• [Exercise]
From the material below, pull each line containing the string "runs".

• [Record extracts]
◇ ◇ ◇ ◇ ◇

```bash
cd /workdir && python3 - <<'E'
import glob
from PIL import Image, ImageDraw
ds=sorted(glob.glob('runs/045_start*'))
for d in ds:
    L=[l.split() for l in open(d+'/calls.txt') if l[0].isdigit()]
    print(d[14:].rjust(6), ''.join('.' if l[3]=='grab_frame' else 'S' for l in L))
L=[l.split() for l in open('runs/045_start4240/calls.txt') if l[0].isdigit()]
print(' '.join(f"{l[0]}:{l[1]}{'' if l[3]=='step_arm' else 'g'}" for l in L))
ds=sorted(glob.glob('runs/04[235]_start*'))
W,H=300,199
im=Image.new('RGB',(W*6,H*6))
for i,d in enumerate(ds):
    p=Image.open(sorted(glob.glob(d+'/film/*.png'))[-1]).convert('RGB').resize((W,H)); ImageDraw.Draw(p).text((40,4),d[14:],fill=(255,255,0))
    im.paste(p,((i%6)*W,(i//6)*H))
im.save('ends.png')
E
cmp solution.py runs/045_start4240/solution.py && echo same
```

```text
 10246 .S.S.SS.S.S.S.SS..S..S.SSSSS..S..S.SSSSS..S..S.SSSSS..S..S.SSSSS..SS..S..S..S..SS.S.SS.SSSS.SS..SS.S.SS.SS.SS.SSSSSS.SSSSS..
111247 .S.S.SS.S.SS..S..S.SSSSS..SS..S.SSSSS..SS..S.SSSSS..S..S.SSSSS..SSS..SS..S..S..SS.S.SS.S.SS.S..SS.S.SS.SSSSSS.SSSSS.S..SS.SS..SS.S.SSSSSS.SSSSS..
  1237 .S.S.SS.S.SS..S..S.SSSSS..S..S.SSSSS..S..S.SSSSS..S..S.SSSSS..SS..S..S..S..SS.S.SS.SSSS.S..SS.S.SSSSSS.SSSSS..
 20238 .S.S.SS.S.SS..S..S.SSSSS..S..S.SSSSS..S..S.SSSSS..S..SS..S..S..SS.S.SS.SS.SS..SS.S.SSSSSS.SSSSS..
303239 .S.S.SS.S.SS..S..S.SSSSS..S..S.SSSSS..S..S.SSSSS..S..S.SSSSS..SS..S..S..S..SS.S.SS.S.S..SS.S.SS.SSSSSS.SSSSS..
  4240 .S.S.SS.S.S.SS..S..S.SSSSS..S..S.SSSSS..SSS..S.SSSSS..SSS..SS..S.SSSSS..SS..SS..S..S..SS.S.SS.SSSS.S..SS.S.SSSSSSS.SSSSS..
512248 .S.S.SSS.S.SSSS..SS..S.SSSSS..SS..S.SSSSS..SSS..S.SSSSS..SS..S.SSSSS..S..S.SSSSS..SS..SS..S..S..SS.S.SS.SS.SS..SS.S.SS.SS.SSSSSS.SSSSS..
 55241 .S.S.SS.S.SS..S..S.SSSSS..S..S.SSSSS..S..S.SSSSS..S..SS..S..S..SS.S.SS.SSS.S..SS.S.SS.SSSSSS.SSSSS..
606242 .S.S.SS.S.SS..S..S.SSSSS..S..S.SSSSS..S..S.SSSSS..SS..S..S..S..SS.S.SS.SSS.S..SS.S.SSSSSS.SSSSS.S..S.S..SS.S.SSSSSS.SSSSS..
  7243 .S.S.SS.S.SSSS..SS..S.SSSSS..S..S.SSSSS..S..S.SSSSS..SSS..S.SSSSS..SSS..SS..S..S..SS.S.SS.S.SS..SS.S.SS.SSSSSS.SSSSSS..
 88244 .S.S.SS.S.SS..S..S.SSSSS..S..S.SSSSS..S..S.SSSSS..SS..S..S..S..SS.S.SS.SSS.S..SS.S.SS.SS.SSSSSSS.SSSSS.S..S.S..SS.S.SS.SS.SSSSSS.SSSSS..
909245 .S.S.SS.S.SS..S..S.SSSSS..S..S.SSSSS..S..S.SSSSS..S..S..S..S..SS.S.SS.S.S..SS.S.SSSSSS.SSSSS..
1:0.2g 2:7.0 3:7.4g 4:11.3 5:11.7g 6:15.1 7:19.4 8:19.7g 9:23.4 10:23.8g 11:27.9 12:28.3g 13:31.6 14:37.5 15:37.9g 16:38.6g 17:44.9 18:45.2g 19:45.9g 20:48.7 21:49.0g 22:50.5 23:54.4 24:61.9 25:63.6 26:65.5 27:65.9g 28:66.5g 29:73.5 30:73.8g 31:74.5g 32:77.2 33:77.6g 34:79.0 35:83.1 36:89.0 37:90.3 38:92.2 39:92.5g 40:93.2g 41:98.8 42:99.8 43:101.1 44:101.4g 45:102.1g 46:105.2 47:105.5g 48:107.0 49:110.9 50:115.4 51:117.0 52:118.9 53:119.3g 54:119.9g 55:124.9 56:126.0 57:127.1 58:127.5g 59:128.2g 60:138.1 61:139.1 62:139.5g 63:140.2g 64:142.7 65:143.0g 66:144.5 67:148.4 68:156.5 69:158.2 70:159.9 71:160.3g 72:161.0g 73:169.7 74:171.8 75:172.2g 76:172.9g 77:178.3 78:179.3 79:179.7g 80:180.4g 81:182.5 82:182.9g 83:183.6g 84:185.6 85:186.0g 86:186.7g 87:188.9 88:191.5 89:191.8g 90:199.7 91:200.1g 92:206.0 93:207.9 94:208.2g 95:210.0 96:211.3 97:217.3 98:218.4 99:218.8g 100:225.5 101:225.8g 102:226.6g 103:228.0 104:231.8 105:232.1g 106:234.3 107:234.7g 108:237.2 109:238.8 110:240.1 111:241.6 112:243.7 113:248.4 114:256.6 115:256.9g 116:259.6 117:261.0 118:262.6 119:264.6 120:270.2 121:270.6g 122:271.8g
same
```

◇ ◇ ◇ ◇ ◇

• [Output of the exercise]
ds=sorted(glob.glob('runs/045_start*'))
L=[l.split() for l in open('runs/045_start4240/calls.txt') if l[0].isdigit()]
ds=sorted(glob.glob('runs/04[235]_start*'))
cmp solution.py runs/045_start4240/solution.py && echo same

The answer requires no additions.